Code reviews are mandatory for every merge request, you should get familiar with and follow our Code Review Guidelines.
These guidelines also describe who would need to review, approve and merge your, or a community member's, merge request. They also describe the review response time SLO's team members have to abide by.
Every reviewer at GitLab must strive for our reviewer values.
All GitLab engineers can, and are encouraged to, perform a code review on merge requests of colleagues and community contributors.

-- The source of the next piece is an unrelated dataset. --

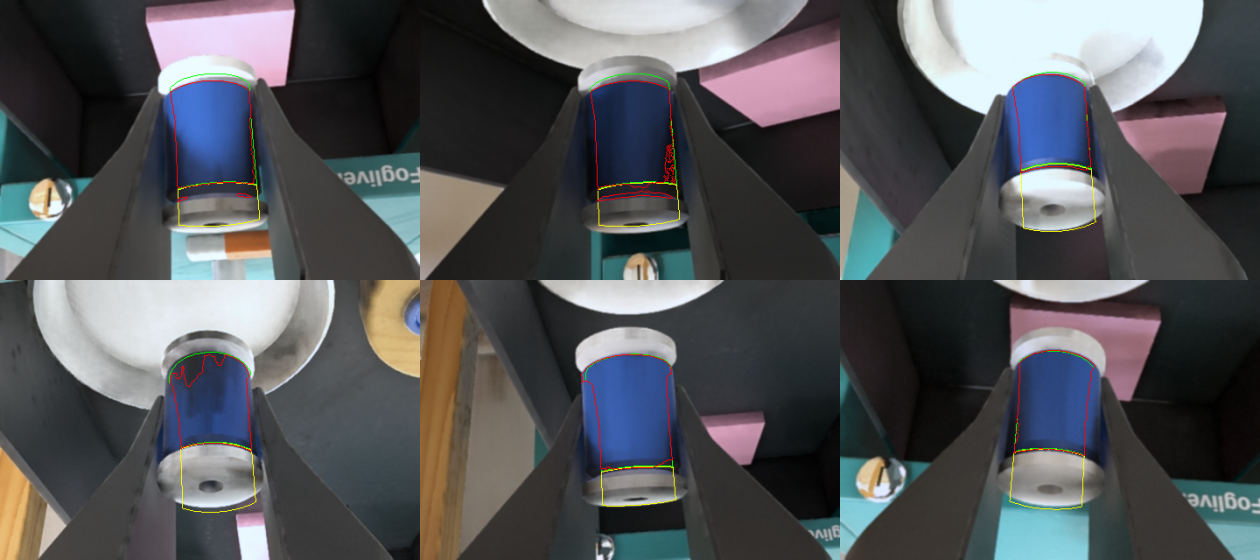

If you want to review merge requests, you can wait until someone assigns you one, but you are also more than welcome to browse the list of open merge requests and leave any feedback or questions you may have.
You can find someone to review your merge requests by looking on the team page, or on the list of GitLab Engineering Projects, both of which are fed by YAML files under data/team_members/person/*
.
You can also help community contributors get their merge requests ready, by becoming a Merge Request Coach.
Note that while all engineers can review all merge requests, the ability to accept merge requests is restricted to maintainers.
Maintainers are GitLab engineers who are experts at code review, know the GitLab product and codebase very well, and are empowered to accept merge requests in one or several GitLab Engineering Projects.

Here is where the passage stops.